Wavefront Shaping of the Pump in Multimode Fiber Amplifiers; The Gain-Dependent Transmission Matrix

TL;DR

This paper introduces a theoretical model for wavefront shaping of pump light in multimode fiber amplifiers, demonstrating how pump shaping influences signal control and revealing physical mechanisms that limit this control.

Contribution

A new theoretical model for the gain-dependent transmission matrix in multimode fiber amplifiers pumped by coherent light is proposed and numerically explored.

Findings

Pump shaping significantly affects the spatial control of amplified light.

Cross-mode interactions are crucial for understanding signal sensitivity.

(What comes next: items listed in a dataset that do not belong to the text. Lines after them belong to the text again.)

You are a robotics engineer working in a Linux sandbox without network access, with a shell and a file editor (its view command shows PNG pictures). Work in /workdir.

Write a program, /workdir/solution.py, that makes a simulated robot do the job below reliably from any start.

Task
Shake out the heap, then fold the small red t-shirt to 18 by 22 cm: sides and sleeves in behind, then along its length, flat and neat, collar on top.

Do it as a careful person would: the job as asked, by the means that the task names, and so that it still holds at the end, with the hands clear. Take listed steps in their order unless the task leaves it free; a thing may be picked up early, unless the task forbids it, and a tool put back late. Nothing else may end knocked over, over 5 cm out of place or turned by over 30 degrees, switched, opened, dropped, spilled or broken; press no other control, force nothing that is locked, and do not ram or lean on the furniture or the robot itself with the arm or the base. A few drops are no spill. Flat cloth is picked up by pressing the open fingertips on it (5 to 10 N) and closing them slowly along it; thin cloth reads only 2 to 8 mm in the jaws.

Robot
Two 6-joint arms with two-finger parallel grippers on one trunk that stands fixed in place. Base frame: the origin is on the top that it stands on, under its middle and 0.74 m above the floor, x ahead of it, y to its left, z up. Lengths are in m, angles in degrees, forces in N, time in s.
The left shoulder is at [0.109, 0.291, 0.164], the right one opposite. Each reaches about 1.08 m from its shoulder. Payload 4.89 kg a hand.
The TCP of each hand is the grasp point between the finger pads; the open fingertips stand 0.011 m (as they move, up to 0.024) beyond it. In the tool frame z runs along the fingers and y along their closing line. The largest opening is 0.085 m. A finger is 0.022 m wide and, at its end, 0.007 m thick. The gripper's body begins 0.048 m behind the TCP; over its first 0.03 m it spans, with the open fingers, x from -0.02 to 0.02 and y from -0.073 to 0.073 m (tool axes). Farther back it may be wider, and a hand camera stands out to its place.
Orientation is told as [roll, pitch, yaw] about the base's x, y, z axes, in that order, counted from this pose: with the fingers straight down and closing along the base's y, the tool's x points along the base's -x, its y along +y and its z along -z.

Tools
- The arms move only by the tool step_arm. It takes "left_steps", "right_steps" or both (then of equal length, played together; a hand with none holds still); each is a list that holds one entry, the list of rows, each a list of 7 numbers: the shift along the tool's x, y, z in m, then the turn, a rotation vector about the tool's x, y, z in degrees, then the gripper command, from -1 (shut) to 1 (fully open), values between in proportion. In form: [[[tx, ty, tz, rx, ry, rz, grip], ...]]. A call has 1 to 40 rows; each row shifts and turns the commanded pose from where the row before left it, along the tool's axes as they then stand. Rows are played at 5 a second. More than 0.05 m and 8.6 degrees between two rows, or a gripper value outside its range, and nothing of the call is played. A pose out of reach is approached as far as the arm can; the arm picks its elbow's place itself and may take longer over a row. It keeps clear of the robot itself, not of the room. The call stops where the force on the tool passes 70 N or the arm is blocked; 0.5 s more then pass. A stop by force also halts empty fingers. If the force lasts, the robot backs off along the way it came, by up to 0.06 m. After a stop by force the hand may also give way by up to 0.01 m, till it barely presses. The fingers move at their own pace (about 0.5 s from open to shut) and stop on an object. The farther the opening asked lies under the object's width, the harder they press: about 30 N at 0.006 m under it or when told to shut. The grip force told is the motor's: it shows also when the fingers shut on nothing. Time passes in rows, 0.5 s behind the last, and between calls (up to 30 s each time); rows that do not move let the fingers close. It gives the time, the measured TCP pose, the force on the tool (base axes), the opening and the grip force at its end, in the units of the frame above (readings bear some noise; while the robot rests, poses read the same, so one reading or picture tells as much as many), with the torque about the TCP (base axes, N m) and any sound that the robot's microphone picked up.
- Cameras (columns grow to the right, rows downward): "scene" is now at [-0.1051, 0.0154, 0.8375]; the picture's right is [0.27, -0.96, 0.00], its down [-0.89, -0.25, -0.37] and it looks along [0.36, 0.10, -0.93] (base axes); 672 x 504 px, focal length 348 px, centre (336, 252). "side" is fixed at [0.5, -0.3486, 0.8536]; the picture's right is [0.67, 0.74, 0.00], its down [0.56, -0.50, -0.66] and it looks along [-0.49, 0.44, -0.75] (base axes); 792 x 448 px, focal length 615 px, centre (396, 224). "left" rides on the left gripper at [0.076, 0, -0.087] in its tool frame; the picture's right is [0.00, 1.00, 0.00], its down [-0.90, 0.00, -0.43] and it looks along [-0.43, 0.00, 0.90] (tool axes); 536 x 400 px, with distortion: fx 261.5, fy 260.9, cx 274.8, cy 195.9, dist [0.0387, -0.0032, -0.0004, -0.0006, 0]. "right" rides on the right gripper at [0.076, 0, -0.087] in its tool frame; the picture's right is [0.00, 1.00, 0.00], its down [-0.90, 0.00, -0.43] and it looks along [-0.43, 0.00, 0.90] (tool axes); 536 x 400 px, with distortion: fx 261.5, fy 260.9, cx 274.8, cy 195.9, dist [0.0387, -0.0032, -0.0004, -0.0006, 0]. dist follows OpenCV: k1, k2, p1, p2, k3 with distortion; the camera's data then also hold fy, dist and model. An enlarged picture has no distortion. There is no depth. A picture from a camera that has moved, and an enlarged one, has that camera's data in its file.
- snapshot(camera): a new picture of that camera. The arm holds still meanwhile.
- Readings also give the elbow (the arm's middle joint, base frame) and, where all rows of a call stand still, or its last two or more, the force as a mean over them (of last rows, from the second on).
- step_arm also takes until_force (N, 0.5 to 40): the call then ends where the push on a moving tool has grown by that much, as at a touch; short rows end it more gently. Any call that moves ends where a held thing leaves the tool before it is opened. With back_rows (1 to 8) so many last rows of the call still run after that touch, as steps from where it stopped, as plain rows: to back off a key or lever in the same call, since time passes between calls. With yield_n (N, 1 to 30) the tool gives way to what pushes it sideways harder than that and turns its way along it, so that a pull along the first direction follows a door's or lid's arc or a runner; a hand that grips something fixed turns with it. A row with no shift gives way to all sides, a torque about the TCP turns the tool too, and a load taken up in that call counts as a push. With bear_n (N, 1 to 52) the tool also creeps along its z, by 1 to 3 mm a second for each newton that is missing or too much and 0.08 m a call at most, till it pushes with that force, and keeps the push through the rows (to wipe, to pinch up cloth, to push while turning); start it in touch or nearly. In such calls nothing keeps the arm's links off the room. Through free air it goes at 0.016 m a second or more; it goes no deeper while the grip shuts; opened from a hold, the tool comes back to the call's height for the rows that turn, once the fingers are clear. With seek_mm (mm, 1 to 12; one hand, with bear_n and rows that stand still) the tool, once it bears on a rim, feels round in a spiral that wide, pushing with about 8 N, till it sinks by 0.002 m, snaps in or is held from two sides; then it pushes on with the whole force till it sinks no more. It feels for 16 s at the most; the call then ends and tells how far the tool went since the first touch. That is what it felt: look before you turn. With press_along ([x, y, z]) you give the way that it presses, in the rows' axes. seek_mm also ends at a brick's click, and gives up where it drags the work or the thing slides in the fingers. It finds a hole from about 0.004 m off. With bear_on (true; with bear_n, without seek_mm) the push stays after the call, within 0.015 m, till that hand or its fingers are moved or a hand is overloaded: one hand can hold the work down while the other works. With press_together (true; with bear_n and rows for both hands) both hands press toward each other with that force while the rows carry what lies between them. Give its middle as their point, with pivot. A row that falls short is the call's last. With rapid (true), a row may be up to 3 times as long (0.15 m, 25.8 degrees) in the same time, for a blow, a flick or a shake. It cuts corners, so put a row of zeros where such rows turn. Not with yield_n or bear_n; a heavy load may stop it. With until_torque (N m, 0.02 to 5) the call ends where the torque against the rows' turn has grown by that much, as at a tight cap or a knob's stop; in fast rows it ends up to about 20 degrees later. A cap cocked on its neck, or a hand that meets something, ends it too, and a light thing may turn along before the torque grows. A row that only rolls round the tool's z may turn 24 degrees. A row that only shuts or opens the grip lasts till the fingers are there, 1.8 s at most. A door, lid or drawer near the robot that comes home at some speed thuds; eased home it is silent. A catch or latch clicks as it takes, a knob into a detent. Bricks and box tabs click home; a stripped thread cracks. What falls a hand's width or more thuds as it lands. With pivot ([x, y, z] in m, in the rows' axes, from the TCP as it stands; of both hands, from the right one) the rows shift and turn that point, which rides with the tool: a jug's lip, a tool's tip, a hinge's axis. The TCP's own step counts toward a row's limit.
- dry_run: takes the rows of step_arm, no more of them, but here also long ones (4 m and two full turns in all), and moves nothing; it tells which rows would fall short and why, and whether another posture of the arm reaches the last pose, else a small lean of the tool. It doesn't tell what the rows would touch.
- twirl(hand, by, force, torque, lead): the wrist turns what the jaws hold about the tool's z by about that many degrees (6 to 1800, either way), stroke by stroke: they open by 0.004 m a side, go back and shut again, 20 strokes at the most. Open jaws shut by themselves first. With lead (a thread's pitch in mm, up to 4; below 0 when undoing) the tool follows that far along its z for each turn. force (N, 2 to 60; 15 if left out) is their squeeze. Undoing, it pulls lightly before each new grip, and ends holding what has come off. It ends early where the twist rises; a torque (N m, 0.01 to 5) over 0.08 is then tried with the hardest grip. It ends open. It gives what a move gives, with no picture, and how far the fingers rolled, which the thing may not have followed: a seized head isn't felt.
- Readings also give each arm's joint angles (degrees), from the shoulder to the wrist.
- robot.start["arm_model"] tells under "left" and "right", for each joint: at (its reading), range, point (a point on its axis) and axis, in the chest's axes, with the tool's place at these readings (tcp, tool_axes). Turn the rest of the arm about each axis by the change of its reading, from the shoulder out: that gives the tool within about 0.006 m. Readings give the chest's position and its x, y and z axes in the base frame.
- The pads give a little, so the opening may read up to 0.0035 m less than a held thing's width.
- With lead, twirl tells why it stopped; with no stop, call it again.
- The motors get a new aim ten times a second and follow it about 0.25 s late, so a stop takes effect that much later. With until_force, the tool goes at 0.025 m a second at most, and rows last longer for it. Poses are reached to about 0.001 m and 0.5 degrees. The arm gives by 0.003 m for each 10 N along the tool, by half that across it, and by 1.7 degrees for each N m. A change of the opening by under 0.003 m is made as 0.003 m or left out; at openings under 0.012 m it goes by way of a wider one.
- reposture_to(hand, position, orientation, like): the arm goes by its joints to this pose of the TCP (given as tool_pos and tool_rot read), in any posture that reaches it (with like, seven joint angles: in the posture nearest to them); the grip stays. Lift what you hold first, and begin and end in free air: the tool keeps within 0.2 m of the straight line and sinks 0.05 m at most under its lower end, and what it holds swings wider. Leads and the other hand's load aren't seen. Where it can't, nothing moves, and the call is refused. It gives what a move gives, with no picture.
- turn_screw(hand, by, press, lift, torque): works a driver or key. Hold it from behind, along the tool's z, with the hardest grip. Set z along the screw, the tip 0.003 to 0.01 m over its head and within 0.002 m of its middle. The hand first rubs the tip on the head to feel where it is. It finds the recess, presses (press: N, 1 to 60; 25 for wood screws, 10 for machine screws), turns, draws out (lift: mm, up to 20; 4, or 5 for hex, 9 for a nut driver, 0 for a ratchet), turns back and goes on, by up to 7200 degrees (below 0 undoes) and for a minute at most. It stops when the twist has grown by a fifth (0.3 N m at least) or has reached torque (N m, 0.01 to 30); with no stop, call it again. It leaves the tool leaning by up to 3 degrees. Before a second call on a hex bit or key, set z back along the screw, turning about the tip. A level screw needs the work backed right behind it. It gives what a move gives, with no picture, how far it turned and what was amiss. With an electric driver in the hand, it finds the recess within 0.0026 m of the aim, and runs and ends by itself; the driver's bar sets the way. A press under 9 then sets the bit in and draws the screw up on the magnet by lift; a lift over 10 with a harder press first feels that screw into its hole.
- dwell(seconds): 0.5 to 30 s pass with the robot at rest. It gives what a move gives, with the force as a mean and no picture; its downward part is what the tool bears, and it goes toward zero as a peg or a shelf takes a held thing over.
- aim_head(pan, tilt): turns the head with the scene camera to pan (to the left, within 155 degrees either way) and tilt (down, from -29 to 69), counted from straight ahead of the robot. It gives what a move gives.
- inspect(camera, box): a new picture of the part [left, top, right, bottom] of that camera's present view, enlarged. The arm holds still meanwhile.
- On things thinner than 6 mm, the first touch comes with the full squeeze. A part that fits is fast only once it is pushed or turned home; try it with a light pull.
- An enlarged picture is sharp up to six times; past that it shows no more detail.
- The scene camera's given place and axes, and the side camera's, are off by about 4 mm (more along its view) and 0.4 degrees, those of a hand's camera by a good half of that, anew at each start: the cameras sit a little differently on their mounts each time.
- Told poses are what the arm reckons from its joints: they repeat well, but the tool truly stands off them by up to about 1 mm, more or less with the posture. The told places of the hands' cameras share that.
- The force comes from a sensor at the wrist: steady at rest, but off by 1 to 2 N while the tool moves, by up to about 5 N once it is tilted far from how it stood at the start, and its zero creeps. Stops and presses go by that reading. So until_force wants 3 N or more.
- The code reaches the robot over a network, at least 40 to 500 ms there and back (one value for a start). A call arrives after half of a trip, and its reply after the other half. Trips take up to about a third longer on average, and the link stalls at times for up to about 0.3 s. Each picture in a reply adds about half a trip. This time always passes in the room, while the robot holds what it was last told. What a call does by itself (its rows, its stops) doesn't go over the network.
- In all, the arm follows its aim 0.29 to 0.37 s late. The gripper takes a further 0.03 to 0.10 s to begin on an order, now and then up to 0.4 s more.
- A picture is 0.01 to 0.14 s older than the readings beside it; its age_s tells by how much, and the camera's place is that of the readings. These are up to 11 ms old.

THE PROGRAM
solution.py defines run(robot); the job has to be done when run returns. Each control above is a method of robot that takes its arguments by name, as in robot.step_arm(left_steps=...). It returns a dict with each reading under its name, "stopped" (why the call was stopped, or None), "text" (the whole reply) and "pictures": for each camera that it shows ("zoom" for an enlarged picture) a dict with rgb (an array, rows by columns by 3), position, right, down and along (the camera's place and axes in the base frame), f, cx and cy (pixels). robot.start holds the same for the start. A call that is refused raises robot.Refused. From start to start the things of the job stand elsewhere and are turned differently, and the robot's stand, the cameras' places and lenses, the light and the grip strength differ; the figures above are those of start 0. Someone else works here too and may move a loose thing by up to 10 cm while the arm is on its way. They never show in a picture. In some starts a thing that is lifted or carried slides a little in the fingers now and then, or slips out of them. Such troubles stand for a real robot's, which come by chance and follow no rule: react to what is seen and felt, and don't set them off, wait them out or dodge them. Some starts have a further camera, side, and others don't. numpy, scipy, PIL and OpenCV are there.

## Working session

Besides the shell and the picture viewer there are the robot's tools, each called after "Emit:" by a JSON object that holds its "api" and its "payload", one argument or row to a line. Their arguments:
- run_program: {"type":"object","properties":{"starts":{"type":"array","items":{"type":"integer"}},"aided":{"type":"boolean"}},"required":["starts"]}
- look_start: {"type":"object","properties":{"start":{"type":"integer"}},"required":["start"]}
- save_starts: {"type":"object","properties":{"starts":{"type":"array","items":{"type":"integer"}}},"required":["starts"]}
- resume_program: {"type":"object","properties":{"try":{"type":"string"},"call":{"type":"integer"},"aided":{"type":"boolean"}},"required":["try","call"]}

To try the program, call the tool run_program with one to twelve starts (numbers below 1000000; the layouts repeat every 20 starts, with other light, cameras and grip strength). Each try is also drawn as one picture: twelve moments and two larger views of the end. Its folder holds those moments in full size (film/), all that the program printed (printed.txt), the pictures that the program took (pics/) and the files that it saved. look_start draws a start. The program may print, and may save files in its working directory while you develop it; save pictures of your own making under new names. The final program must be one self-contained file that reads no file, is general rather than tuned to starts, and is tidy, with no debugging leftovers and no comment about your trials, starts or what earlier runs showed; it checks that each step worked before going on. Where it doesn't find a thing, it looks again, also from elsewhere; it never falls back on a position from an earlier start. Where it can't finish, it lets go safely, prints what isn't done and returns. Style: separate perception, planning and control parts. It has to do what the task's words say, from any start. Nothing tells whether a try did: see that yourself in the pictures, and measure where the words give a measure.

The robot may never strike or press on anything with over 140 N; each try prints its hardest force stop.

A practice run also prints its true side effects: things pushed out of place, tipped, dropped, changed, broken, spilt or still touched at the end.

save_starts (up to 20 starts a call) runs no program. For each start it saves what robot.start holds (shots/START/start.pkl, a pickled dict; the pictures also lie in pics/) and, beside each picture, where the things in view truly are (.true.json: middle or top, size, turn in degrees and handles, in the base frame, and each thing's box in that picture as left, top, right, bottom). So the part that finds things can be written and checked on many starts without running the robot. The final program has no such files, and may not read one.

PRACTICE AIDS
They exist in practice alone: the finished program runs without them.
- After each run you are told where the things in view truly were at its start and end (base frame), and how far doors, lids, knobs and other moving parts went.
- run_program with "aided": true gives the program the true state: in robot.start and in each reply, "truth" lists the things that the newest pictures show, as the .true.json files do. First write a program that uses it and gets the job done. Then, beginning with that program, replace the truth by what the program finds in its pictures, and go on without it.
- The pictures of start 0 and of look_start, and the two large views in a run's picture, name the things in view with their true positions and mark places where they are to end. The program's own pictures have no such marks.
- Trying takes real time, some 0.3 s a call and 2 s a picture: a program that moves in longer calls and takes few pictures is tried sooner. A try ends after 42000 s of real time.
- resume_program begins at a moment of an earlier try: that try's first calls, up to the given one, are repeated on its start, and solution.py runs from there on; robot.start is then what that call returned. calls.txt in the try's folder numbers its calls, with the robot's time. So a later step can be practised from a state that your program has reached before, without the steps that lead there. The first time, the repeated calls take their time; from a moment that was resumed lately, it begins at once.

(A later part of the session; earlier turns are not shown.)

Physical mechanisms limit the extent of pump-based control.

Abstract

Wavefront shaping techniques allow the control of the transport of light through many types of scattering or complex media, among them multimode fibers. The case of a multimode fiber which is also a gain medium presents further intriguing prospects for control, due to the possibility of wavefront shaping not only the signal light amplified by the medium, but also the pump light absorbed within it. Provided that the lightwave used for pumping is coherent, its shaping prior to injection will affect the complex, speckle-like spatial patterns of excitation within the amplifier volume, which in turn will act upon the signal as heterogeneous gain. We introduce a new theoretical model which captures the essential features of a multimode amplifying fiber pumped by a coherent beam with configurable modal content, allowing the calculation of the gain-dependent transmission matrix. We numerically implement our model to explore the extent to which one may control the amplified light in the spatial-domain, by shaping the pump; we demonstrate a significant ability of manipulation, as well as several interesting physical mechanisms limiting it. In particular, we show how taking into account the cross-contributions between all guided modes within the fiber is essential for understanding the full range of the signal sensitivity to the choice of pump shaping.